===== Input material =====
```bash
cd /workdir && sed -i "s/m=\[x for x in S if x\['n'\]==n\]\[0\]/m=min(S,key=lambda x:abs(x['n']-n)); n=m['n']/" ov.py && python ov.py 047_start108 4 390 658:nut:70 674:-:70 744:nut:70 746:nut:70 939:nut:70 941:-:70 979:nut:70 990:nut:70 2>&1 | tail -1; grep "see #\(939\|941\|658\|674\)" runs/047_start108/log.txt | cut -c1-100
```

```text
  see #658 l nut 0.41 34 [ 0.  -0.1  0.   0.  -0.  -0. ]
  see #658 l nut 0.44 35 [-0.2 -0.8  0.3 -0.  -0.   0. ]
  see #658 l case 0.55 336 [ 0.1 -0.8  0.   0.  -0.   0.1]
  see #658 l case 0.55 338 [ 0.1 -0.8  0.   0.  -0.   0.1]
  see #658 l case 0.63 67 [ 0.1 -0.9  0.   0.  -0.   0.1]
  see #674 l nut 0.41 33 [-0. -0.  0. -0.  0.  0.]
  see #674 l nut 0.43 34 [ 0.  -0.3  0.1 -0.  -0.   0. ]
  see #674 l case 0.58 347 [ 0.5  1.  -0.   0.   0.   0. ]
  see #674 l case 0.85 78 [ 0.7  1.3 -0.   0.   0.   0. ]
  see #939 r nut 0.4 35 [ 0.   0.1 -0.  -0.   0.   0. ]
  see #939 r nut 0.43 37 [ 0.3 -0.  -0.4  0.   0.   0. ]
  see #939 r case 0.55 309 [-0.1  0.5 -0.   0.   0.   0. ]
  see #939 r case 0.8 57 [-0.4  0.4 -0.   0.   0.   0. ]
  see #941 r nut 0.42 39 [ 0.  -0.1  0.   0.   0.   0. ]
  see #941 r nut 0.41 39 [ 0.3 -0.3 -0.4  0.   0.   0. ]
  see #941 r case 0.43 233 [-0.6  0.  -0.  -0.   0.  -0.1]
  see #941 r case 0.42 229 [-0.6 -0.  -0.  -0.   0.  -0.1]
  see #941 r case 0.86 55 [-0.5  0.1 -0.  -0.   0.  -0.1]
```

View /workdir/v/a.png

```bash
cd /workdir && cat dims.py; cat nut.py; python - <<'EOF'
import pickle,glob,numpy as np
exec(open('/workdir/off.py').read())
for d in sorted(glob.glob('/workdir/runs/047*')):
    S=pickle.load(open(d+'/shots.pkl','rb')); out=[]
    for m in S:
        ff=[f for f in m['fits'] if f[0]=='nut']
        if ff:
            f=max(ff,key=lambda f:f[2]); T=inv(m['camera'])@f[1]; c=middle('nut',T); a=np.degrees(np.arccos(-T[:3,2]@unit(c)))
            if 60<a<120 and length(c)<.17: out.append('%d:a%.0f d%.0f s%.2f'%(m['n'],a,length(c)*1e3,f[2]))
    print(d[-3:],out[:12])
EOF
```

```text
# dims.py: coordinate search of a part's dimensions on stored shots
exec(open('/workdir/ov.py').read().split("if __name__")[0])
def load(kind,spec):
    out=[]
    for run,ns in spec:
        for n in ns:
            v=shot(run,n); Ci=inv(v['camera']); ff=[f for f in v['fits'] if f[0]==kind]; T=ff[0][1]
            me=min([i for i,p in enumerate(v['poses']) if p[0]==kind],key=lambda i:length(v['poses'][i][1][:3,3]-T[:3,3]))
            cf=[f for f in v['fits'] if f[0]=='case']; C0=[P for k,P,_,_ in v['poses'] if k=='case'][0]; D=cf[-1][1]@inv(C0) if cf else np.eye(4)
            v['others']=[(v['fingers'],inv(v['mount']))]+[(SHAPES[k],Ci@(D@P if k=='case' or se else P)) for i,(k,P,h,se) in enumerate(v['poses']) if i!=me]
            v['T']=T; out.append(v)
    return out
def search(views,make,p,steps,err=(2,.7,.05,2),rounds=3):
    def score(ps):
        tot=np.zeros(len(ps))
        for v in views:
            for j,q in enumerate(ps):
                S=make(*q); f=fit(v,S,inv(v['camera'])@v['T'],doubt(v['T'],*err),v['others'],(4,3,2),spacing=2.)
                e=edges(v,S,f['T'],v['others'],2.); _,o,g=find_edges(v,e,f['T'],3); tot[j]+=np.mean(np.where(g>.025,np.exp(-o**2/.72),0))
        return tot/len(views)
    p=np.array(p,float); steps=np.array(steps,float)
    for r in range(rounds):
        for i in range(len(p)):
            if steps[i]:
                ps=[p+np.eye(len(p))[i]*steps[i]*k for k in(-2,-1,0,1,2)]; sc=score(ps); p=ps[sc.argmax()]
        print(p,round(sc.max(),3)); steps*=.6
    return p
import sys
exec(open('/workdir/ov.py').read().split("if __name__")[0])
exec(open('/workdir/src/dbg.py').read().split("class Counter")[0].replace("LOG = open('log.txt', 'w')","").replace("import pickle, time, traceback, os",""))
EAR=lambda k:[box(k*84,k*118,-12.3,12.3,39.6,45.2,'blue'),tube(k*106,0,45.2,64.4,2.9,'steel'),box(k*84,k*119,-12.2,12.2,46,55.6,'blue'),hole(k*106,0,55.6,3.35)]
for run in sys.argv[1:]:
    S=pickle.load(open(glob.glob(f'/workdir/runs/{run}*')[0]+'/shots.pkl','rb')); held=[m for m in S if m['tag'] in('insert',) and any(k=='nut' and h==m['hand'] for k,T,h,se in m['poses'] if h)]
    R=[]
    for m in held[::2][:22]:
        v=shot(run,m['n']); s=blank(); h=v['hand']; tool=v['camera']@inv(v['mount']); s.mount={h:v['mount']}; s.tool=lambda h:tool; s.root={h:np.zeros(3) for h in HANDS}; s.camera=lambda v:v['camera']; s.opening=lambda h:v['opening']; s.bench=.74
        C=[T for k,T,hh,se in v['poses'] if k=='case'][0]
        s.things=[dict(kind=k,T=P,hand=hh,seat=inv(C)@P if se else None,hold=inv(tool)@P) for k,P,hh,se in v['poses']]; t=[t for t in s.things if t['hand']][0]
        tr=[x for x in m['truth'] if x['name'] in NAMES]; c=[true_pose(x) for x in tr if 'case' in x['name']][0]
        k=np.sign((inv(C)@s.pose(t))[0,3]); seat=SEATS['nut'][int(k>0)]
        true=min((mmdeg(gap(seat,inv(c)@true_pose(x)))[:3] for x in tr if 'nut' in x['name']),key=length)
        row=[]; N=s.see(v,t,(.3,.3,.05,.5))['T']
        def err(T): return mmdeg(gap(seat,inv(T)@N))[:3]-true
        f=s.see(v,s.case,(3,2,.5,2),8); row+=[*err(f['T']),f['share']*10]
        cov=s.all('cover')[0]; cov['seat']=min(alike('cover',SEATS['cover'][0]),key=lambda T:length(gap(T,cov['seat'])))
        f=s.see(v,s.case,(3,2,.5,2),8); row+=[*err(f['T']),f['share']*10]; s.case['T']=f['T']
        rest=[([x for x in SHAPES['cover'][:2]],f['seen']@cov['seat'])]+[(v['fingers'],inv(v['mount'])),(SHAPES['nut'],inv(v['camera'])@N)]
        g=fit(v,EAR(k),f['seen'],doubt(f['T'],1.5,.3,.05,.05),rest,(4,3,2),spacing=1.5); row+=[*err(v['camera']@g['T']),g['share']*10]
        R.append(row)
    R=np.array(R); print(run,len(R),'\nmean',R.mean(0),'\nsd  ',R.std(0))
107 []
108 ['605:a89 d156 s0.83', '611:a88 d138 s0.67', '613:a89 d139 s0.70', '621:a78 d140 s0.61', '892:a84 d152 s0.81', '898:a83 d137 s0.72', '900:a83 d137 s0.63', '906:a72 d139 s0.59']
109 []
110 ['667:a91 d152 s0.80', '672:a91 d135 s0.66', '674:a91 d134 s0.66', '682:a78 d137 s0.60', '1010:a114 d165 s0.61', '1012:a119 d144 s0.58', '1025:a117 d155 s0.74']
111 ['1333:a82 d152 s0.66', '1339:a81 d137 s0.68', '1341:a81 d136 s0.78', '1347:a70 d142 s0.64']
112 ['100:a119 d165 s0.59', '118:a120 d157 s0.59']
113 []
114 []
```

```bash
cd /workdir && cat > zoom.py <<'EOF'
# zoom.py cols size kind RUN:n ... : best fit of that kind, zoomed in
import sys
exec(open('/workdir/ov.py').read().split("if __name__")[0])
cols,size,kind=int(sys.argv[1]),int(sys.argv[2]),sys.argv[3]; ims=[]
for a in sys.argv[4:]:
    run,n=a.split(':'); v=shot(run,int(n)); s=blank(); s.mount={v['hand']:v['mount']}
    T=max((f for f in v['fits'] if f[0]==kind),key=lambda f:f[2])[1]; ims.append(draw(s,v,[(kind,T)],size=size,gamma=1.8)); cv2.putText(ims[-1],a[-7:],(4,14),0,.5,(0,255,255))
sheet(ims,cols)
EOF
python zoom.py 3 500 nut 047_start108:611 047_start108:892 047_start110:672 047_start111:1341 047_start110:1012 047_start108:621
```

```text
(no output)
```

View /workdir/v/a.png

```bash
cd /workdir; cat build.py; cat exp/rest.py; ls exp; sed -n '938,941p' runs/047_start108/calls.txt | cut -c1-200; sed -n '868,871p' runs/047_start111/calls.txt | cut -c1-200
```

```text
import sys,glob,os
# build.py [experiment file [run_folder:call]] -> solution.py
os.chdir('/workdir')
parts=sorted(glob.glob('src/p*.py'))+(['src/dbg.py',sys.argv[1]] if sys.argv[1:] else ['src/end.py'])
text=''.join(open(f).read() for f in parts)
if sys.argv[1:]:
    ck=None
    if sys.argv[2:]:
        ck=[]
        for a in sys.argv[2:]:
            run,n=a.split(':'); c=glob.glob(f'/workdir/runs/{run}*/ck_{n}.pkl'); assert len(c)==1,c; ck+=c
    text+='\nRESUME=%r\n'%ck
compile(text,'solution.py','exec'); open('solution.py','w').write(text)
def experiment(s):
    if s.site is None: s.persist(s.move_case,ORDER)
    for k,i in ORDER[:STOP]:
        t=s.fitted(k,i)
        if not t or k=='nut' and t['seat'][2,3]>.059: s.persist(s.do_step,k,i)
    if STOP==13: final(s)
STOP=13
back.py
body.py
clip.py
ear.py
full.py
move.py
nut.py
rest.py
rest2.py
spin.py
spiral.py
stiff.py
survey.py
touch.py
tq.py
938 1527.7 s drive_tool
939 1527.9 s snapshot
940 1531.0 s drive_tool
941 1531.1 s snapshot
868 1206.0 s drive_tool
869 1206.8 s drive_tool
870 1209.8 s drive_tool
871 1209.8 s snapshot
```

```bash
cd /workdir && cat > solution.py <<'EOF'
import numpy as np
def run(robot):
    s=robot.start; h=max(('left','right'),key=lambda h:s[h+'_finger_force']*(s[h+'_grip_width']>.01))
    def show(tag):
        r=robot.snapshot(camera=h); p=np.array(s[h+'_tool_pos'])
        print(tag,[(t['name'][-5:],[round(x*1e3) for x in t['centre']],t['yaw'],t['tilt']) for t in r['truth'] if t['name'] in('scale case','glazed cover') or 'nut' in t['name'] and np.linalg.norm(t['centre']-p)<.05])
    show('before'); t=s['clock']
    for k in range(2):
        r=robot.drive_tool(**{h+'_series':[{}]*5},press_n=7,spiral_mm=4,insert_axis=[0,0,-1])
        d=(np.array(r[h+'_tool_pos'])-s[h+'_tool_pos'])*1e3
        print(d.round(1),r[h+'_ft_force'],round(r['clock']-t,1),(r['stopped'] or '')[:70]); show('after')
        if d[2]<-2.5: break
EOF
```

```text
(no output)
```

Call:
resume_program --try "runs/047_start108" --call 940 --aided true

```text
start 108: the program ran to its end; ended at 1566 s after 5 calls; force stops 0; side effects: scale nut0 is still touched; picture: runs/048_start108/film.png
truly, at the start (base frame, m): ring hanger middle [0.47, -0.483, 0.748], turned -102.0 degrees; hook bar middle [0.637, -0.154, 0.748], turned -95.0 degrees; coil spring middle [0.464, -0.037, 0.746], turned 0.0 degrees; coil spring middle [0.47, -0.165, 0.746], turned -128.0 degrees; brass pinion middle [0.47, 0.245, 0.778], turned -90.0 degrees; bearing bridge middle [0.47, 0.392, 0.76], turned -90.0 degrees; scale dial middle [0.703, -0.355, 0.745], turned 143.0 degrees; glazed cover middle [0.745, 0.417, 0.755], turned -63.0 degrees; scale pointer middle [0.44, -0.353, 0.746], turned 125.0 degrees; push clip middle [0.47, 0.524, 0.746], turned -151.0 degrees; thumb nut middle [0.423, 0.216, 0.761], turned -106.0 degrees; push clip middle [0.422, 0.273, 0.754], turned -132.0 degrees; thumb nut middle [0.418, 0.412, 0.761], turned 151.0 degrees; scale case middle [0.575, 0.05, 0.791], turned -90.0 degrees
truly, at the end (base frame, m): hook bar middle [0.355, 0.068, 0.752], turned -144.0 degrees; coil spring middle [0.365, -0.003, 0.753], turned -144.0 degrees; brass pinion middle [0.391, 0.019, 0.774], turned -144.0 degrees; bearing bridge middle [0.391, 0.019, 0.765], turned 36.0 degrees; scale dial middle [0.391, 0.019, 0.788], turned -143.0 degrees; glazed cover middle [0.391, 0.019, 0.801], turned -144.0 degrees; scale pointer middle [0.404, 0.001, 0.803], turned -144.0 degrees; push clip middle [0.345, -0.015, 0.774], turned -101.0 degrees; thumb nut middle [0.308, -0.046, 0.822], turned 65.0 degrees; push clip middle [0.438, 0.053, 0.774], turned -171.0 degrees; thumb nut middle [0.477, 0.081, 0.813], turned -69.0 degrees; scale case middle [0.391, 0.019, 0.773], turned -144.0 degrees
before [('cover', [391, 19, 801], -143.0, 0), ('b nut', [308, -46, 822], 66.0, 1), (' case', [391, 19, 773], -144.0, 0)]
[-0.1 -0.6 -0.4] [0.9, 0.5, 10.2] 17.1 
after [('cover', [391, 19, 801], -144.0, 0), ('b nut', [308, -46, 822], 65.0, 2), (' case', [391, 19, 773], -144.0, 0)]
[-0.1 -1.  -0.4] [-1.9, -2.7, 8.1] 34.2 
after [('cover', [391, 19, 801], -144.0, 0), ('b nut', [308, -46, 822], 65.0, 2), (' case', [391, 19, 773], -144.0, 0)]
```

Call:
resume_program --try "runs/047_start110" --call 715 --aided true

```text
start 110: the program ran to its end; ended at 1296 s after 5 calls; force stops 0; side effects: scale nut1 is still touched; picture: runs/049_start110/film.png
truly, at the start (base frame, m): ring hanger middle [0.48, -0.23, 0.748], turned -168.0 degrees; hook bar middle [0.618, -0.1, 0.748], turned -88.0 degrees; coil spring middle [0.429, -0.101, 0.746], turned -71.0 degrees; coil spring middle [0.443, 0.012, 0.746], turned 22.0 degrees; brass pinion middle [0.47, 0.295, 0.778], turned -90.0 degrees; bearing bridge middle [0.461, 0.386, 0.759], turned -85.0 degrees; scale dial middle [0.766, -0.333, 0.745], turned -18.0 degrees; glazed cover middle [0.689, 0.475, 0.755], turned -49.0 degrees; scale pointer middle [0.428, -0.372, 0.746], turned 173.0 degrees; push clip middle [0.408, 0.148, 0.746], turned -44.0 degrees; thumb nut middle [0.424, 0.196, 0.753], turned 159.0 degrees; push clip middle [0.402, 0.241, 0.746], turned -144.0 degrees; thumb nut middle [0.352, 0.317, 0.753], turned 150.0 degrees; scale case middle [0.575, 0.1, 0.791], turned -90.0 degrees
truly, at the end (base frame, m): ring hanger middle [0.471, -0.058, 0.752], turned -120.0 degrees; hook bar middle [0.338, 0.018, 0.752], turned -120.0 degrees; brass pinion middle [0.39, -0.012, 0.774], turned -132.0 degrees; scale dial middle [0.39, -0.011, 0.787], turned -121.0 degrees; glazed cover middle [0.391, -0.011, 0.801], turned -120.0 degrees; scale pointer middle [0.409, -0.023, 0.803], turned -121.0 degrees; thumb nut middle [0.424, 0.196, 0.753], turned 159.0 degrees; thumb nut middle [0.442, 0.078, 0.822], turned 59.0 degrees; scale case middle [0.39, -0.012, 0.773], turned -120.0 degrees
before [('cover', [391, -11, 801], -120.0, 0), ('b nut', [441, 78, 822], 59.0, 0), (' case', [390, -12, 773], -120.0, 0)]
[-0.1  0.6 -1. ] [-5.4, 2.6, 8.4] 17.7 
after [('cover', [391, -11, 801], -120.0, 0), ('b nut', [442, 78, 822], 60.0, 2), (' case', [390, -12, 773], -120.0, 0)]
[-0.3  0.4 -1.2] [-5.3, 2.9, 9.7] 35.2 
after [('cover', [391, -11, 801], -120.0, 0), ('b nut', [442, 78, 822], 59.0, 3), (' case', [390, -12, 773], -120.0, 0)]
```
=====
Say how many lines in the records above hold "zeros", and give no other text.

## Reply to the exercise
2